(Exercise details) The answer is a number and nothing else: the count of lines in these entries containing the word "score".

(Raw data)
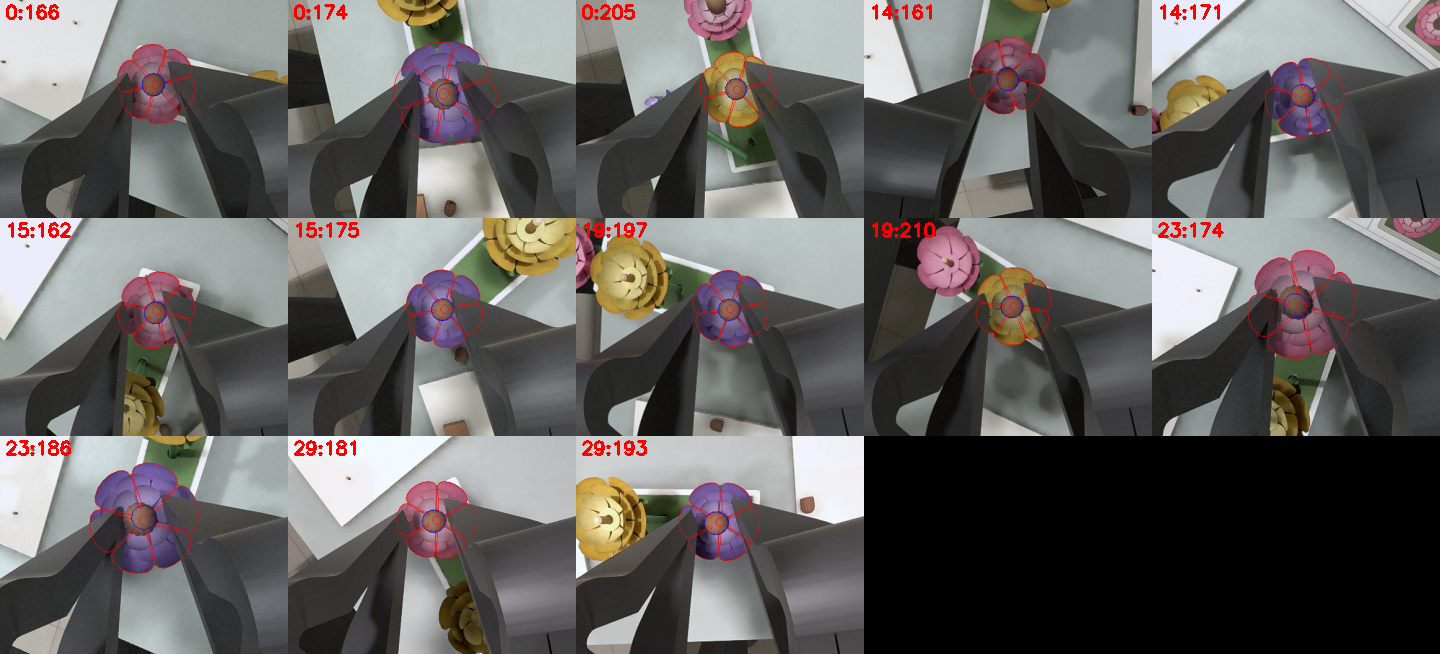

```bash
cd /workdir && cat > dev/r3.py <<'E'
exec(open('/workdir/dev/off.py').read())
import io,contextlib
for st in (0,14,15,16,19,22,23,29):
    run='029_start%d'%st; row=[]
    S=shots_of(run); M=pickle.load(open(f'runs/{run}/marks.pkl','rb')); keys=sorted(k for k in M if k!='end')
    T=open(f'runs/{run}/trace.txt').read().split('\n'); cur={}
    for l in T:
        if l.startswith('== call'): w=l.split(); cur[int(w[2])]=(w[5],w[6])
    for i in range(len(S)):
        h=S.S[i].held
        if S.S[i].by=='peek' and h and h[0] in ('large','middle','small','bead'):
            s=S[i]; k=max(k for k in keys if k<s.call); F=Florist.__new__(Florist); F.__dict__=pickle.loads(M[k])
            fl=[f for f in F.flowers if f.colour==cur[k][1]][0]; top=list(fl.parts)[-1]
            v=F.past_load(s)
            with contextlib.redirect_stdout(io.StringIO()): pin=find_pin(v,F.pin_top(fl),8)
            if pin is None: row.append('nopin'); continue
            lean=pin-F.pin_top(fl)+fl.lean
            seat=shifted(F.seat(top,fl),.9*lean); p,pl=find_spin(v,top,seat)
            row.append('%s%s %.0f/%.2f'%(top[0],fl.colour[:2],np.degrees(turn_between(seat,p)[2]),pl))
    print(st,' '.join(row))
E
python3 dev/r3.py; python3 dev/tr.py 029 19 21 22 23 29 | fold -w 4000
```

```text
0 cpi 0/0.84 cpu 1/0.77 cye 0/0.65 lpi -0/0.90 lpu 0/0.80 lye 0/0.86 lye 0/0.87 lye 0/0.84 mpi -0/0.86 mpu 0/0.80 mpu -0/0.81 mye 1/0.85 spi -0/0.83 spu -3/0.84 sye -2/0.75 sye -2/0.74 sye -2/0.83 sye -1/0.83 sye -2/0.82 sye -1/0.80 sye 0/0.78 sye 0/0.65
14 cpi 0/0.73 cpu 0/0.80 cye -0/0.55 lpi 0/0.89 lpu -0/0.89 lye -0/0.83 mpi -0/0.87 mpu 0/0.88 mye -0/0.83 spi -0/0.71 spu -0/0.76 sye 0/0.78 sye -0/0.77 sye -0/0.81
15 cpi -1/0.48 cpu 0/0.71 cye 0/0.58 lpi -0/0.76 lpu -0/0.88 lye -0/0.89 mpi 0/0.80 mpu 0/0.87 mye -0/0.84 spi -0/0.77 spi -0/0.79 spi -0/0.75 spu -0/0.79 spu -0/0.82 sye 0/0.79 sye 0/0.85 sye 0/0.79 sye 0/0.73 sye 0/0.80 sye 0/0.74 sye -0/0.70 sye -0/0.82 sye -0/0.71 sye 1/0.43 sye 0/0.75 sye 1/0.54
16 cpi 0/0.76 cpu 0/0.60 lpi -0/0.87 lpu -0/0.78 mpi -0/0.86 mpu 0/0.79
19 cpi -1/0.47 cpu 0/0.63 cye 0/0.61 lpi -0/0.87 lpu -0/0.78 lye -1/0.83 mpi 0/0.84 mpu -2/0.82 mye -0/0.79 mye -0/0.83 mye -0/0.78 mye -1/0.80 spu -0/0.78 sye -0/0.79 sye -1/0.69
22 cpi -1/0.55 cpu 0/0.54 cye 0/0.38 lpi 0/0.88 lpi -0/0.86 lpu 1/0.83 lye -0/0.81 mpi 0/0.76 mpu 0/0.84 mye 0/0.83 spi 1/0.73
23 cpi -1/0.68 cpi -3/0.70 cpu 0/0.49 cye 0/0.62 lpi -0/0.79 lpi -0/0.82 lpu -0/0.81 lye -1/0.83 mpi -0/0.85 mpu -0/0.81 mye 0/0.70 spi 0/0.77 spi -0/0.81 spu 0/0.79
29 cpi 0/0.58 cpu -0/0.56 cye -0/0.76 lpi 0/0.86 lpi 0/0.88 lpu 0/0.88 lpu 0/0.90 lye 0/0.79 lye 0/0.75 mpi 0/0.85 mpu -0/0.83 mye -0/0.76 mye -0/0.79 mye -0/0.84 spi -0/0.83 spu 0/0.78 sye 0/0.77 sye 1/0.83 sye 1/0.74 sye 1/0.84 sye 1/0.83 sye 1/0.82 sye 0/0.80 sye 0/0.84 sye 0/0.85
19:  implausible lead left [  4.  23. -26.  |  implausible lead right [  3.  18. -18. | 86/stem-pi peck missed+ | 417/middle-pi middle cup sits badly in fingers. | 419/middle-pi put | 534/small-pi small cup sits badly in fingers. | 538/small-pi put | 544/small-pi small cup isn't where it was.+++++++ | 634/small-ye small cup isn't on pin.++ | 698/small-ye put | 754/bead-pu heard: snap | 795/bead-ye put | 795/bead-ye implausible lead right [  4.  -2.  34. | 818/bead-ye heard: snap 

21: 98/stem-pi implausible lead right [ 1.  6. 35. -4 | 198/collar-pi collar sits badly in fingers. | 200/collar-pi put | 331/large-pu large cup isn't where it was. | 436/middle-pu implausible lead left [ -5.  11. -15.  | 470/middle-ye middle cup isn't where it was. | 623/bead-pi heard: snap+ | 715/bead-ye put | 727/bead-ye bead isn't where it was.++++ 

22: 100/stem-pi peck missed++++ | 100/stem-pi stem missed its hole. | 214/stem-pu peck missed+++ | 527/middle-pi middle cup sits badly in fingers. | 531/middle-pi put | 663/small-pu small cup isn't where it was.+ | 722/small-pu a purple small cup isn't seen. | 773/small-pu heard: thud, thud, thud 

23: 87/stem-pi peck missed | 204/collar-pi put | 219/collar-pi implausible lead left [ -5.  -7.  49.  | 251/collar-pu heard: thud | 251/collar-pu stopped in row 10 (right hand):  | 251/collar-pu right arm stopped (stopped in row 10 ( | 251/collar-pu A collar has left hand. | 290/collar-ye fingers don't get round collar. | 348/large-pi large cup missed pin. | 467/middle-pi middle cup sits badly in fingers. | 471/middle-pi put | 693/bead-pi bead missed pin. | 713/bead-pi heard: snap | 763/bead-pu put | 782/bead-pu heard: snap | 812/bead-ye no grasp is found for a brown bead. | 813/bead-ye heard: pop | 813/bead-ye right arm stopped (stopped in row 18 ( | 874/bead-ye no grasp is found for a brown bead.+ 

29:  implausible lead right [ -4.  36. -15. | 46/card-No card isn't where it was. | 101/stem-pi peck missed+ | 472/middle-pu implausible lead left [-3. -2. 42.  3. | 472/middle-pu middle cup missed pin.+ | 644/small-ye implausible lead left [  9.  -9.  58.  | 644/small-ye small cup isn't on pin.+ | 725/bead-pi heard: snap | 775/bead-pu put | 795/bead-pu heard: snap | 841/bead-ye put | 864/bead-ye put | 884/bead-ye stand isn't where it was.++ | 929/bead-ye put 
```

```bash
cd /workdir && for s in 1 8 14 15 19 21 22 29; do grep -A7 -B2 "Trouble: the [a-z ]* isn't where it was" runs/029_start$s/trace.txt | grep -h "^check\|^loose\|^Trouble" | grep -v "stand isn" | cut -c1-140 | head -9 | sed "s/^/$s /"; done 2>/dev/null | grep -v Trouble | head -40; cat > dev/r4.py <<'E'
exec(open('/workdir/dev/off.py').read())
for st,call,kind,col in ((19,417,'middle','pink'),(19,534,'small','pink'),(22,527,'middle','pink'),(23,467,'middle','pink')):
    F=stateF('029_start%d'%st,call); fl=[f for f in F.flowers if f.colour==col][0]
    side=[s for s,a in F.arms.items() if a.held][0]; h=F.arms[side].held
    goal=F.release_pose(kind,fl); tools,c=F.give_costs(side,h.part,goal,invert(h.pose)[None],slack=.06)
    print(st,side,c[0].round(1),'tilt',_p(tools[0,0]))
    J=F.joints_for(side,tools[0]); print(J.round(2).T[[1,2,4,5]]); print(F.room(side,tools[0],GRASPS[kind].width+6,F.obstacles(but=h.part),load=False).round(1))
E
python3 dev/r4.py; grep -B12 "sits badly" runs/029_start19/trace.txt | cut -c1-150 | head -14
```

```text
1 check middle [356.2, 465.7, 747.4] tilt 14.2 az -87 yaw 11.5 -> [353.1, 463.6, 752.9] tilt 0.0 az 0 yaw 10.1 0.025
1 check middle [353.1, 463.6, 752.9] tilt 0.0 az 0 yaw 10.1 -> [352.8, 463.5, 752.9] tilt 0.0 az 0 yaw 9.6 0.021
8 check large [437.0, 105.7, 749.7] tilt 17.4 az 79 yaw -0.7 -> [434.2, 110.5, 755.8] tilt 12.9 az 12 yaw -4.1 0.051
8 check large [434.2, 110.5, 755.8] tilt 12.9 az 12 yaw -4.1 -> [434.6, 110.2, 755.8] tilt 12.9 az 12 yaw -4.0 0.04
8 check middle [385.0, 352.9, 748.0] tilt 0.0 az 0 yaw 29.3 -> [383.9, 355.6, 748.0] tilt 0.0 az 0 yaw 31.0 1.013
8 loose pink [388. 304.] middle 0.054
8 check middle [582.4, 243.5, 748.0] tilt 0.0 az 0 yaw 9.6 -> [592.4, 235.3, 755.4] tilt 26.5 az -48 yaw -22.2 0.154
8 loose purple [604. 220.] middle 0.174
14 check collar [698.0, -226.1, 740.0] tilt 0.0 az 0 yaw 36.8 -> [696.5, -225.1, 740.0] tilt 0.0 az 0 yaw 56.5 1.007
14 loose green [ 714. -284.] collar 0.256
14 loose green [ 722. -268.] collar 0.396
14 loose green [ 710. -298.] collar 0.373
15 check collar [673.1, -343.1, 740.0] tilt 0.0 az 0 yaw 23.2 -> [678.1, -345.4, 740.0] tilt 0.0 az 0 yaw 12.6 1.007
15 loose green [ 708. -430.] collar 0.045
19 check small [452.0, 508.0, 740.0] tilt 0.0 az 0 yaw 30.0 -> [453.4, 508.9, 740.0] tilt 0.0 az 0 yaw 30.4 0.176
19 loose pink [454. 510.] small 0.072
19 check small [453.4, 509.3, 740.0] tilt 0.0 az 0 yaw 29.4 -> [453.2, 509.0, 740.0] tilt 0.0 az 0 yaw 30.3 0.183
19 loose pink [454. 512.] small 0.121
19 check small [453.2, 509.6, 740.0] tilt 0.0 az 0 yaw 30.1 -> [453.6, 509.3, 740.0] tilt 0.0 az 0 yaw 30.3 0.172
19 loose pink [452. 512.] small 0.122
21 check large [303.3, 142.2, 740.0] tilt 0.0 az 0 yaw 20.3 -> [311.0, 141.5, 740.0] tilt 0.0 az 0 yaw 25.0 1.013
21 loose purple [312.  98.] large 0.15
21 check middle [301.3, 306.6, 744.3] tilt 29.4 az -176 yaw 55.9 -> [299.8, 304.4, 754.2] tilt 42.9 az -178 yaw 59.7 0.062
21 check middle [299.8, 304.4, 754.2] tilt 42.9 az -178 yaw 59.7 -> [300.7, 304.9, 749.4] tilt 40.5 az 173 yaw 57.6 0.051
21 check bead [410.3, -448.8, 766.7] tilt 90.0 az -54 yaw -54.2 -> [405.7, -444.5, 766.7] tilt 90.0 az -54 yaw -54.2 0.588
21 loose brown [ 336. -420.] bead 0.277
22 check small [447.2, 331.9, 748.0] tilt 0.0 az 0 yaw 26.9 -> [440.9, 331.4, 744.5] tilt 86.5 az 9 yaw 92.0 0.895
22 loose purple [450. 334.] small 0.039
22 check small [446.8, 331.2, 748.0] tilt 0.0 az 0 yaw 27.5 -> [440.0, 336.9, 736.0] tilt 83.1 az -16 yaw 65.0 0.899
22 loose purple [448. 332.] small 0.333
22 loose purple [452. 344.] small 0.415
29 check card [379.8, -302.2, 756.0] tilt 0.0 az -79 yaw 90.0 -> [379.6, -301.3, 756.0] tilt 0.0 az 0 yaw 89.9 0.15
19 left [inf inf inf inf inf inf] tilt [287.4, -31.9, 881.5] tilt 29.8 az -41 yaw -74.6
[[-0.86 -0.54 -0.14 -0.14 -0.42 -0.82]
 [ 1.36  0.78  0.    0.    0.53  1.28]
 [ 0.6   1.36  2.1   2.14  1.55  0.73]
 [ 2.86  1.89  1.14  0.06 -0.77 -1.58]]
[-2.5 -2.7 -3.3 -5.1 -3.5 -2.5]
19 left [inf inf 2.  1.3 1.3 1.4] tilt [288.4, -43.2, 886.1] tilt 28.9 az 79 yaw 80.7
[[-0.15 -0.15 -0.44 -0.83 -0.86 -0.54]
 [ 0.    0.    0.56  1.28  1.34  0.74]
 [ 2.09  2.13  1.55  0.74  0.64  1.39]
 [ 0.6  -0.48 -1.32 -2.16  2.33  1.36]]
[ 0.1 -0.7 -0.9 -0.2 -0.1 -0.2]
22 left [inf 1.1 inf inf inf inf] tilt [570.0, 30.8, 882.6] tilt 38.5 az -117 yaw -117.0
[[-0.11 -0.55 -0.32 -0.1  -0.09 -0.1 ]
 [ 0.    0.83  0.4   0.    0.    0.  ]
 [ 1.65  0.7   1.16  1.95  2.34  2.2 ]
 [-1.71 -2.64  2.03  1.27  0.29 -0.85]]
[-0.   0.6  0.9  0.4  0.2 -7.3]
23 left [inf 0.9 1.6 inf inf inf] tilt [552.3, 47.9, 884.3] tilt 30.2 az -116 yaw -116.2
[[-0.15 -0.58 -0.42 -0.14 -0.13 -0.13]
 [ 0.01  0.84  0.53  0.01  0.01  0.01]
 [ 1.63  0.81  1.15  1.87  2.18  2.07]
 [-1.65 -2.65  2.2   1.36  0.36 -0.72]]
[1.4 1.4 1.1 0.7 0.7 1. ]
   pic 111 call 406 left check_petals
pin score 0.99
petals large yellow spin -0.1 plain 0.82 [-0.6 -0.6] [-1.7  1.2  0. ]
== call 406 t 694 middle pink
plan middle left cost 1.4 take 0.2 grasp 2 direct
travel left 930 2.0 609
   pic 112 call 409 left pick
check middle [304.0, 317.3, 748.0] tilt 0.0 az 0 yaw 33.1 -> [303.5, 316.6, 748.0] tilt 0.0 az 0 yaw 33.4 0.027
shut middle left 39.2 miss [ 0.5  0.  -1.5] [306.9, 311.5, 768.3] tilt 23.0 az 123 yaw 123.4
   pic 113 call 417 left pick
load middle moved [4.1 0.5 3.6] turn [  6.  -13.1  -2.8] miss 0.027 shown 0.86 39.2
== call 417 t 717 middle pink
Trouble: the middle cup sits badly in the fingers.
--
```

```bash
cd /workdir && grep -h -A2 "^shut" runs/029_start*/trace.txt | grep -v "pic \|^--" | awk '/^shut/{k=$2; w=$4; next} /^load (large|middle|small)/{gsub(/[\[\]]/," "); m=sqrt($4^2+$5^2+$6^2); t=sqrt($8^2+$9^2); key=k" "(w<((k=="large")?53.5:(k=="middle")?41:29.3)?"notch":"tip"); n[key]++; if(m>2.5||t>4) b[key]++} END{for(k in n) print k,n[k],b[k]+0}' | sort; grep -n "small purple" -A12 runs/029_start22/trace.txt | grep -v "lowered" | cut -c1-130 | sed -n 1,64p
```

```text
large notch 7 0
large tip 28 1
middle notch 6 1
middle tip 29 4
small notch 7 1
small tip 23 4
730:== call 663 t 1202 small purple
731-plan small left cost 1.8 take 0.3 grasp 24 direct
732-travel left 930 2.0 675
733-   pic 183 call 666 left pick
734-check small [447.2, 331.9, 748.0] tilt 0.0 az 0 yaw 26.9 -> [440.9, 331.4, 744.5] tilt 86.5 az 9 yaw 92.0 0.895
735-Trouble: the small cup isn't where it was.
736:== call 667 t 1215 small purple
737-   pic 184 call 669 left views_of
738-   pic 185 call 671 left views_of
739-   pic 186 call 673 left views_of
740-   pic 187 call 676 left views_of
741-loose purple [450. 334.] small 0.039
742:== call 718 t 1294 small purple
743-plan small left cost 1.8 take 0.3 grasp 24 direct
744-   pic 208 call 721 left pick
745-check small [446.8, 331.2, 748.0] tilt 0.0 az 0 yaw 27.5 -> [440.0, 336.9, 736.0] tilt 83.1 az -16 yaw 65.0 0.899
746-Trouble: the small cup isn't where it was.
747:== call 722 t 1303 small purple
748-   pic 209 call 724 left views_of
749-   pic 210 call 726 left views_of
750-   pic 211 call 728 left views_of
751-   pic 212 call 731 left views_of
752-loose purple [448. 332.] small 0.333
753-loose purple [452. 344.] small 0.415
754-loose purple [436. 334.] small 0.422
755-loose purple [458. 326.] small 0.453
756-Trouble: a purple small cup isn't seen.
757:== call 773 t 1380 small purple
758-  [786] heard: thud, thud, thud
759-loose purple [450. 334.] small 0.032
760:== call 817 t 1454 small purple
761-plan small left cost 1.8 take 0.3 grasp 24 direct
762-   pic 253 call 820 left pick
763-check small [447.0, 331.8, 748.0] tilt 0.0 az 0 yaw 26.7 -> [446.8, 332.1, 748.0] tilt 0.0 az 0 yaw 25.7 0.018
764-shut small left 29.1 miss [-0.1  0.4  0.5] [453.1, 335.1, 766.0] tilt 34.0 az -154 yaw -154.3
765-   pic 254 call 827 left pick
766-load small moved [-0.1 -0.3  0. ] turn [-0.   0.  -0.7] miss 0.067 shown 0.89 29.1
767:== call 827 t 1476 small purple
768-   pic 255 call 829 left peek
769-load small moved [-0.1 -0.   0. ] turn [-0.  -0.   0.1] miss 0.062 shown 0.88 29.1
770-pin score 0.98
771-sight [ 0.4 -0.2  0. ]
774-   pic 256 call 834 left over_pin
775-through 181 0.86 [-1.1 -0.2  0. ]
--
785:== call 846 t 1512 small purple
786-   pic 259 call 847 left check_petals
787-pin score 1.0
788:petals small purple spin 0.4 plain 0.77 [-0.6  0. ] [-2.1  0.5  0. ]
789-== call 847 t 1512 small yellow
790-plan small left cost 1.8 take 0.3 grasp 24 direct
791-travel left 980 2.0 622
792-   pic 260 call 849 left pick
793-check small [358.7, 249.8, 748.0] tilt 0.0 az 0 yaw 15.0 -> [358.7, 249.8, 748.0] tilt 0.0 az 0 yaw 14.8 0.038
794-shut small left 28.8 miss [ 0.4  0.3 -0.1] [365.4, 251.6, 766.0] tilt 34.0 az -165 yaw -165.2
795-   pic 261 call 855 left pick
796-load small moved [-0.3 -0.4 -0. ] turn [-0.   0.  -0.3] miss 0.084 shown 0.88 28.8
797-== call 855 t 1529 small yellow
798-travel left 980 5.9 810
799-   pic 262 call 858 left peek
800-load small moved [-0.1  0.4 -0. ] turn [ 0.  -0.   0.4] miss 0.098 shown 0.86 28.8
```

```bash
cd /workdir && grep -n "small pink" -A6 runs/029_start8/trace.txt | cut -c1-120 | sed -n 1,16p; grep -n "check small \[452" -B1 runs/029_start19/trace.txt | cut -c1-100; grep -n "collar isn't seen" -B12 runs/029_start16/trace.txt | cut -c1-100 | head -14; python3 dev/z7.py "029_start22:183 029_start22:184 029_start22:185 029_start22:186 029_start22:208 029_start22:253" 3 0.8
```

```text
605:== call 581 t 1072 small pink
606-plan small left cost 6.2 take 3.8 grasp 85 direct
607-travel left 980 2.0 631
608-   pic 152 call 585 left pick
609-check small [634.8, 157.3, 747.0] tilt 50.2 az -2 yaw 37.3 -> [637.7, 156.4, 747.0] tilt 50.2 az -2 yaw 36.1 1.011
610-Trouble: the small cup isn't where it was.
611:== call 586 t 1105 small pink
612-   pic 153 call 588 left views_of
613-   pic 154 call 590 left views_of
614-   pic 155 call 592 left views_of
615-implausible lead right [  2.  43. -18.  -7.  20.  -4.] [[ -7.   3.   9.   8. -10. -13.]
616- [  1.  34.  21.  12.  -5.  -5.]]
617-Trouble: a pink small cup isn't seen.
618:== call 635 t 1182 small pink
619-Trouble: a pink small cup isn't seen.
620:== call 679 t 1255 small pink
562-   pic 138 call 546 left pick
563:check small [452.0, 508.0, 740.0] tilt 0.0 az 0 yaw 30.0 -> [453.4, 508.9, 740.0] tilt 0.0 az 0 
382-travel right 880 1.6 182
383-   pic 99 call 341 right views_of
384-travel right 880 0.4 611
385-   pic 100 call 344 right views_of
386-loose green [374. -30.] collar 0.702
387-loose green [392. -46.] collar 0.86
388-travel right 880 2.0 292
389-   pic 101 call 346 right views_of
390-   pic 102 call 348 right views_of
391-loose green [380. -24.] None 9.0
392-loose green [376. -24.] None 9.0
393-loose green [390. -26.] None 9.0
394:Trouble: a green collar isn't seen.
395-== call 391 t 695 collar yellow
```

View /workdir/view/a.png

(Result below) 3